We also know that different companies may have different mixes of policyholders — I used to work at TIAA, whose main client base is university professors. That’s different from Knights of Columbus, a Catholic fraternal group, or USAA, which is for members of the U.S. Armed Forces (active or retired) and qualified family members. These all have different customer profiles. Insurers will develop how they assume their business’s mortality will go into the future based on who their customers are, and the underwriting information they have.

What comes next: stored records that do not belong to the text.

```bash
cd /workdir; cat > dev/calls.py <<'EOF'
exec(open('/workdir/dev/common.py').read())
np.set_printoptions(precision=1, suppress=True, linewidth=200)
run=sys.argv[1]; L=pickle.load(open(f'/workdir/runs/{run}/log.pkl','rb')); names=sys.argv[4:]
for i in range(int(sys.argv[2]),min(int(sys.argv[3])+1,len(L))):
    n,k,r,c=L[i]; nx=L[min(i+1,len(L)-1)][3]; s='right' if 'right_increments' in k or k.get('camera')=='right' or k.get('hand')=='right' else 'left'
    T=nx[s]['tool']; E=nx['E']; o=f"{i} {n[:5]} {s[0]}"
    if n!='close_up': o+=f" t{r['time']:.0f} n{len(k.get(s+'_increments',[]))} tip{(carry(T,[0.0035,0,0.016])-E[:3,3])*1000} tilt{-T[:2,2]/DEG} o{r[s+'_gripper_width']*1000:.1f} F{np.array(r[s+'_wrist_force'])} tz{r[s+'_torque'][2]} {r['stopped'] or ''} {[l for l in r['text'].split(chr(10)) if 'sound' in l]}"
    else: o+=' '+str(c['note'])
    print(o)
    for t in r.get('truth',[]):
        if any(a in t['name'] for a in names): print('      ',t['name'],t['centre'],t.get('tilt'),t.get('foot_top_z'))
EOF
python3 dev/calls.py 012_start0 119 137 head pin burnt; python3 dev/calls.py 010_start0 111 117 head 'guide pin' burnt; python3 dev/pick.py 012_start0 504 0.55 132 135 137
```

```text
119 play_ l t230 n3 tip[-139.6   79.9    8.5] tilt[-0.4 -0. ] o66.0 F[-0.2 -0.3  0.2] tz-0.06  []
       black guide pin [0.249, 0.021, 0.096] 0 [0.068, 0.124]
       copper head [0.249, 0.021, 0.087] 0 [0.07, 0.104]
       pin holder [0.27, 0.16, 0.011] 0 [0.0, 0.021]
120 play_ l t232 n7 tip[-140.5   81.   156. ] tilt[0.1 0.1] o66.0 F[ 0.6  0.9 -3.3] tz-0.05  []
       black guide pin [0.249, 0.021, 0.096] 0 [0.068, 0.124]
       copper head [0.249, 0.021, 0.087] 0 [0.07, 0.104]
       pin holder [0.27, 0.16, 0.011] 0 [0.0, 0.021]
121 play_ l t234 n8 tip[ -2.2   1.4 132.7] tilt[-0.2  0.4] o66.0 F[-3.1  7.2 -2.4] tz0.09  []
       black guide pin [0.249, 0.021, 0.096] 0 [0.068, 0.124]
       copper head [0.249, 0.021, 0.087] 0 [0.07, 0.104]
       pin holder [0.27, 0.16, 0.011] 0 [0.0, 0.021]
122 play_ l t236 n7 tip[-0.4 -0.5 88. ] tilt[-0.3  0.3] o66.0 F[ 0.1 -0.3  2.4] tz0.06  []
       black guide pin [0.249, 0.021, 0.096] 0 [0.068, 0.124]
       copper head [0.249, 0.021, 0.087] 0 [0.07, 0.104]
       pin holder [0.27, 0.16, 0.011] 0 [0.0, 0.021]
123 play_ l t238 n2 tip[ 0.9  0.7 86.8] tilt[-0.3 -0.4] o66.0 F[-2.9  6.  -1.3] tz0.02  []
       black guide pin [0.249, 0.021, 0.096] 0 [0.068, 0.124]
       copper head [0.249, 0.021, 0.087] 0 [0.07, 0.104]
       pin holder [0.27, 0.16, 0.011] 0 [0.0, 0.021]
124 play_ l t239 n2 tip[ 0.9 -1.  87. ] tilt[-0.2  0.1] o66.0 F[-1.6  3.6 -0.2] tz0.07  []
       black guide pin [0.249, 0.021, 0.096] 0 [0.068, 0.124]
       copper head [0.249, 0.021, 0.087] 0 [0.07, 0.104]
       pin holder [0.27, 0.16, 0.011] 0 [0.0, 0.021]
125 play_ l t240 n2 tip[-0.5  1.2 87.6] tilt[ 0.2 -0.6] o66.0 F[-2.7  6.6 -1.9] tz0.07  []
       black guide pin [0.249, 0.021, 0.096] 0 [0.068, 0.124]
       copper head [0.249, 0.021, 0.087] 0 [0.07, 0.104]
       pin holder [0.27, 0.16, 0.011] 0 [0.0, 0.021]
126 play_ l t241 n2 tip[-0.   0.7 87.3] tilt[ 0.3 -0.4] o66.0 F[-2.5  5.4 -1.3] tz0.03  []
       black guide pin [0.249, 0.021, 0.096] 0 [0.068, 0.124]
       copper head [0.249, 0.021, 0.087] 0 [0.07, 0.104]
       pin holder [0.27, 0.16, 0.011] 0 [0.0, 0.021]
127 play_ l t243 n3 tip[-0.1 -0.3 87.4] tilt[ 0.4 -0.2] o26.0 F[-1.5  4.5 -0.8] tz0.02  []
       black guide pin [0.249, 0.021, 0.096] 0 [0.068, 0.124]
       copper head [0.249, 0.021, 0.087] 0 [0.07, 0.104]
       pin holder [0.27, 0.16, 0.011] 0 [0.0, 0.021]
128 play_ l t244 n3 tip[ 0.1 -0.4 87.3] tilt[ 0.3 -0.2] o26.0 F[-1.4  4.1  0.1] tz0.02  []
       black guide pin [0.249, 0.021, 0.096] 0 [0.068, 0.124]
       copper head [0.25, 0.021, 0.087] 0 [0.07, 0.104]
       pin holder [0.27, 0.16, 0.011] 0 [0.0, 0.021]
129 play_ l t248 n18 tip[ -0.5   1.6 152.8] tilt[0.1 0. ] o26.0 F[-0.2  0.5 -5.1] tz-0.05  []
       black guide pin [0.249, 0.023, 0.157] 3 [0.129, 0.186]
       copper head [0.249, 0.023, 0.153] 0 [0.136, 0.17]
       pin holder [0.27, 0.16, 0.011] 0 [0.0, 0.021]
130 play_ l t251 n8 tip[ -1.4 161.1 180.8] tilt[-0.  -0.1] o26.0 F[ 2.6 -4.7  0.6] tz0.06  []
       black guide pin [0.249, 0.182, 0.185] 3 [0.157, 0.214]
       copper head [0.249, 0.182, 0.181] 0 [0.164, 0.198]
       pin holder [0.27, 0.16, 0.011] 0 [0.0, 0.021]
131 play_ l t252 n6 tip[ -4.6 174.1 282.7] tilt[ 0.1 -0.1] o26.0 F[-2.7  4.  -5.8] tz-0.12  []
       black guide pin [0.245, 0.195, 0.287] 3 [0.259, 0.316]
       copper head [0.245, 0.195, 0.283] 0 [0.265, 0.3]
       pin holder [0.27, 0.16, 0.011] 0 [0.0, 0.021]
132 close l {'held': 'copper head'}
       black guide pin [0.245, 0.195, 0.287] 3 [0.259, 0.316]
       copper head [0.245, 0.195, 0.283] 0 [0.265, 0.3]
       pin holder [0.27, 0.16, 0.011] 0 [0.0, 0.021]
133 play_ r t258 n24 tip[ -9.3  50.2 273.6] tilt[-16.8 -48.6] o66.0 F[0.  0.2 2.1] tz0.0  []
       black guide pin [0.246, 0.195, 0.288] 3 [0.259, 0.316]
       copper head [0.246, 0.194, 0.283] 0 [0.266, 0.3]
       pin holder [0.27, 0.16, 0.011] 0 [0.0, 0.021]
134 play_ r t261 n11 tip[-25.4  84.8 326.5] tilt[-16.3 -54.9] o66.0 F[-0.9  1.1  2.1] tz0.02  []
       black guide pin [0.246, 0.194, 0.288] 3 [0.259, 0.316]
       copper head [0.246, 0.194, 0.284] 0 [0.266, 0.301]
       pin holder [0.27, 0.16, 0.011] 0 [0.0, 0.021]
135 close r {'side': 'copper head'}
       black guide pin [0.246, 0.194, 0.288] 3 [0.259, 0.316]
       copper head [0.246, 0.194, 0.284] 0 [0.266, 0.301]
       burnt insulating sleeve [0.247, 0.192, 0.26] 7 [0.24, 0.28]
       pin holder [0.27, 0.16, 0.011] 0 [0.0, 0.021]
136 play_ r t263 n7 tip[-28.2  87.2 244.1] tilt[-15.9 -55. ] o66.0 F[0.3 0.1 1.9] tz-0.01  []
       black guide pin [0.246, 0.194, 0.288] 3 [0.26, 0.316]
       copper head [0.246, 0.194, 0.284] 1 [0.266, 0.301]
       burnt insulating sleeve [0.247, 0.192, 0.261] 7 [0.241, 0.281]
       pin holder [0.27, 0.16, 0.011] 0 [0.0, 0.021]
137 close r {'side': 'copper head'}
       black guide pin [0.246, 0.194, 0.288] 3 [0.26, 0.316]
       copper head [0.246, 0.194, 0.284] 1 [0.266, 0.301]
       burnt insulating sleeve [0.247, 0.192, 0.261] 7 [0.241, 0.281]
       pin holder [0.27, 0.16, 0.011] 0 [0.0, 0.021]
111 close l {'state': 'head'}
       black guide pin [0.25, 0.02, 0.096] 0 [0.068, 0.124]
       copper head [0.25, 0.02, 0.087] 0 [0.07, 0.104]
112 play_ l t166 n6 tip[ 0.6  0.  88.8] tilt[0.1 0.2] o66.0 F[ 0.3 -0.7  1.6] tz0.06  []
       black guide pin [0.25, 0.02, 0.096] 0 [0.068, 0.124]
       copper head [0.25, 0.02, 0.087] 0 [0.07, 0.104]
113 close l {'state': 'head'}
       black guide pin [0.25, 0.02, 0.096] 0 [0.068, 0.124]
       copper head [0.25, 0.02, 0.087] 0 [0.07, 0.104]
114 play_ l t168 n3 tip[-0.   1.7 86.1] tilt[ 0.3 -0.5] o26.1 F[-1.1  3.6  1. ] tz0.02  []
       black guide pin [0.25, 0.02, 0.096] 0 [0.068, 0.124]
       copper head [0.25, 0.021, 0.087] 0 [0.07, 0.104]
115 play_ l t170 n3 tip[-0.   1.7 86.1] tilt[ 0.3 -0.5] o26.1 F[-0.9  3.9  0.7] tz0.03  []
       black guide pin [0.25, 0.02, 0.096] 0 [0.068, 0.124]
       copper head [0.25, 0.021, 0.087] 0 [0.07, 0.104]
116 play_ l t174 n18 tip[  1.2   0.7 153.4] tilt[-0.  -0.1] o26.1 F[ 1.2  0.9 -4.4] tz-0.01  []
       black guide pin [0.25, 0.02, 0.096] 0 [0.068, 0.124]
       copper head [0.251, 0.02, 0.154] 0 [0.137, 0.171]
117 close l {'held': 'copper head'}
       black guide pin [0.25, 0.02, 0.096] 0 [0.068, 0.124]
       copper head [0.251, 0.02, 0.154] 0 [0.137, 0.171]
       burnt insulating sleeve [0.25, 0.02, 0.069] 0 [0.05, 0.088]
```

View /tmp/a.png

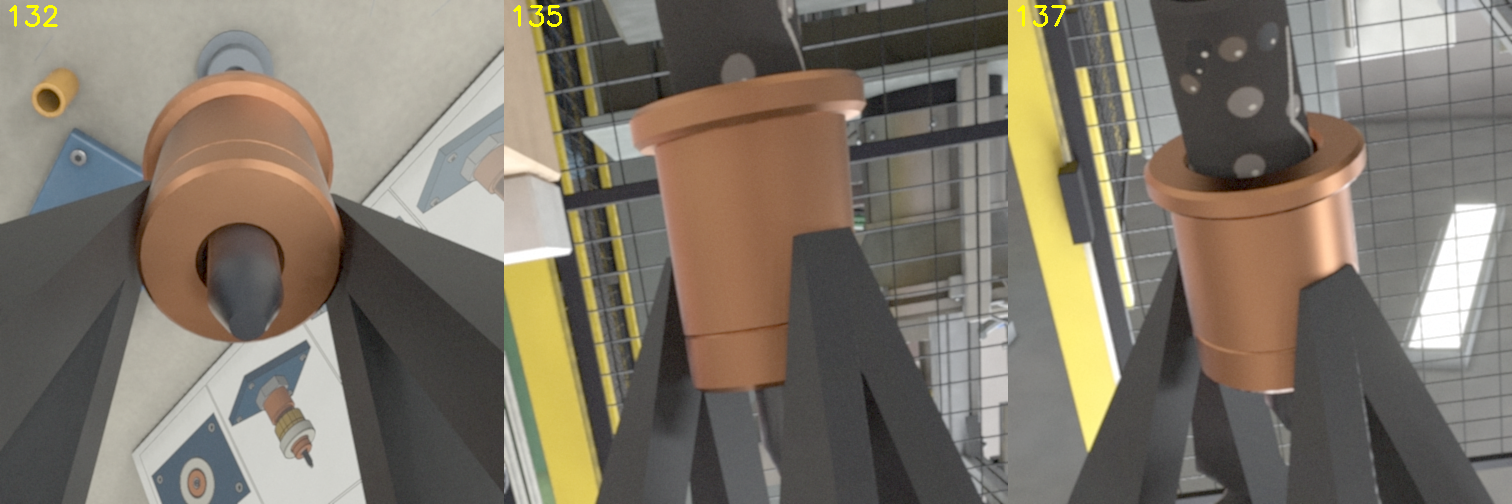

So every so often a life insurer may have “bad mortality experience”. It doesn’t mean that more policyholders die than the general population for the same ages — it means more people died than the insurer had originally expected. And if the insurer expected the older folks to have had mortality to improve better than it actually did….
….well, this actually happened to many insurers before the pandemic.
And, it seems, something was happening in the general population where older people didn’t have as rapid mortality improvement as younger people, and, in particular, their mortality was getting worse (that’s what the negative numbers mean).
Back to the researchers - their research report is here: Mortality Improvement Trends, Independent Analysis on Socioeconomic and Other Drivers, and they’ve got a spreadsheet model I’m going to play with. Looks like fun.